“You can tell her whatever you like.”
“I hope she’s having a good day. Come on—we’ll check in here first before we try her room.”
The hallway opened into a large lounge. Dozens of small tables were dotted around, along with chairs and sofas. Chatter swelled around them from the residents present, a few of them with visiting family members or friends.
“There she is.” Lia walked over to one corner of the room, toward where a woman with long white hair sat in a high-backed armchair.
On the table in front of her was a chess board, and she gazed at it with pursed lips. As Erin’s and Lia’s shadows fell over her, she glanced up—and beamed. “Lia! I didn’t expect to see you today.” She had a deep Welsh accent.
Tension leaked out of Lia’s shoulders as she was recognised, and she swept her grandmother into a tight hug. “You know I can’t stay away from you.”
Her grandmother chuckled, patting Lia’s back before pulling away. “Sit, sit.” Her blue eyes landed on Erin. “You brought a friend?”
“I did.” Lia sat in one of the two chairs opposite her grandmother and motioned for Erin to settle in the other. “This is Erin. Erin, this is my grandmother, Iris.”
“I know who she is.” Iris looked offended. “As if I could forget one of the greatest female players of the game.” She leaned further forward in her seat. “But why are you here to see little old me?”
“I didn’t know you were a fan.”
“Oh, yes. I have been for years. We’ve already met, you know.”
Erin tilted her head. She hadn’t expected Iris to say that—did she think Erin was someone else? “We have?”
“Yes. When Lia was oh, fourteen? Fifteen? You and some of the England players came to do a coaching session for her football team and a few others in the area.”
Erin cast her mind back. She had done dozens of those events when she was younger, an attempt to try and grow the game and let more girls know they could make football into their career. If Lia was twenty-four, that meant it would have been nine or ten years ago.
“I’m sure Erin met a lot of people at those events, Grandma.” Lia came to Erin’s rescue. “She won’t remember everyone.”
“Well, I remember you. I could see how much you cared. And I have to thank you for coaching my granddaughter. She wouldn’t shut up about what you’d told her for weeks afterwards, you know.”

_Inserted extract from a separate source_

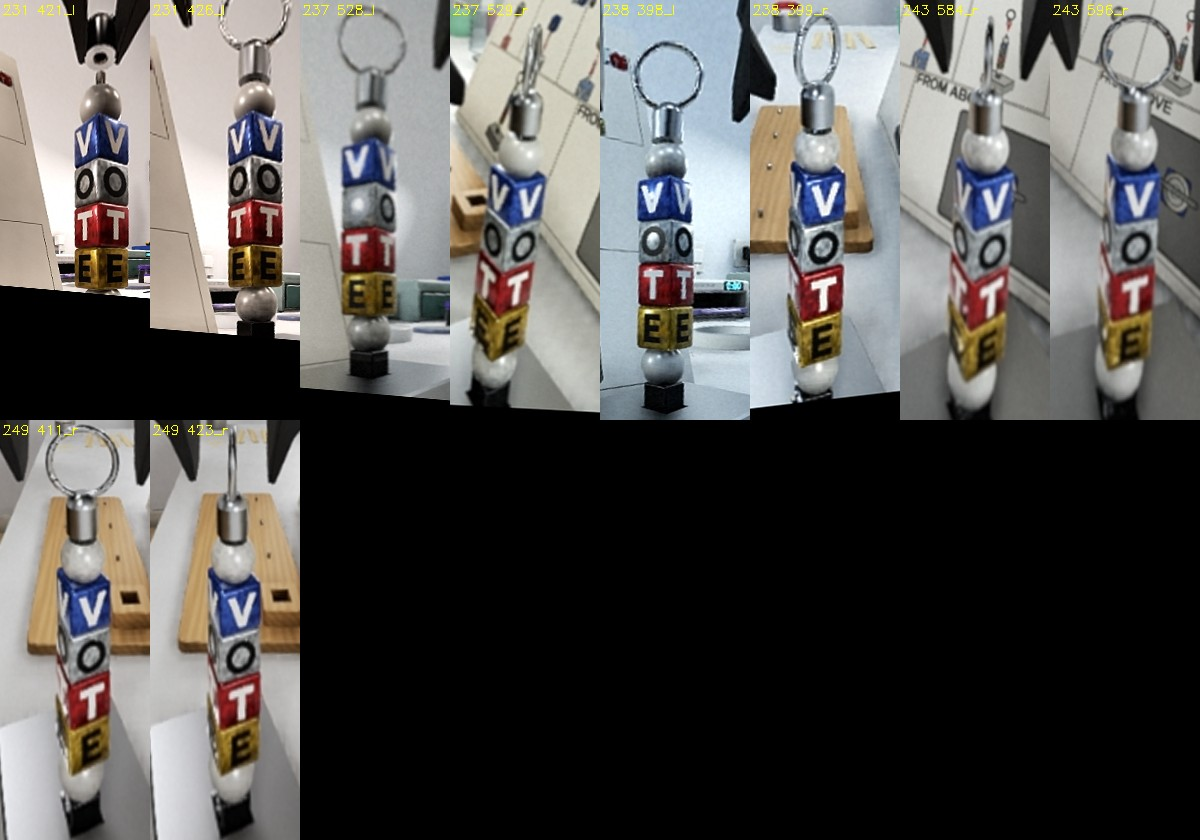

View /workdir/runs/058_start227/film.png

Amused, Erin turned her gaze to Lia.
“Erin doesn’t need to hear this, Grandma.” Her cheeks were flaming red.
“Oh, on the contrary, I think I do.” Erin was enjoying herself immensely. “What did I say to you?”
How had Lia never mentioned this before?
Although, judging from the look on her face as she stared at the chequered pattern rug like it was the most interesting thing she’d ever seen, maybe she’d been too mortified.
“It’s not important,” Lia replied.
But, much to Lia’s clear dismay, Iris remembered. “You said that she was too cocky, that she dropped her left shoulder when she was going to shoot left and vice versa—making it easy for the goalkeeper to guess which way to dive—and that she was too slow to react.”
Erin winced. The no-nonsense words certainly sounded like her, even if she had been delivering them to children.
“You also said,” Iris continued, “that if she worked on all of those things, she had the potential to make it.”
At that, Lia finally lifted her head, meeting Erin’s gaze. Embarrassment shone on her face, from her still-red cheeks to her lowered eyelashes to the way she chewed at her bottom lip.
“Well,” Erin said softly, “I wasn’t wrong.”
“Like you’re ever wrong.” Lia looked like she regretted asking Erin to join her, hiding her eyes behind the curtain of her hair.
That wouldn’t do.
She reached over to tuck Lia’s hair behind her ear, letting her fingers brush across the arch of her cheek bone as she did—but careful not to linger. Not that it mattered, given the way Iris zeroed in on the touch.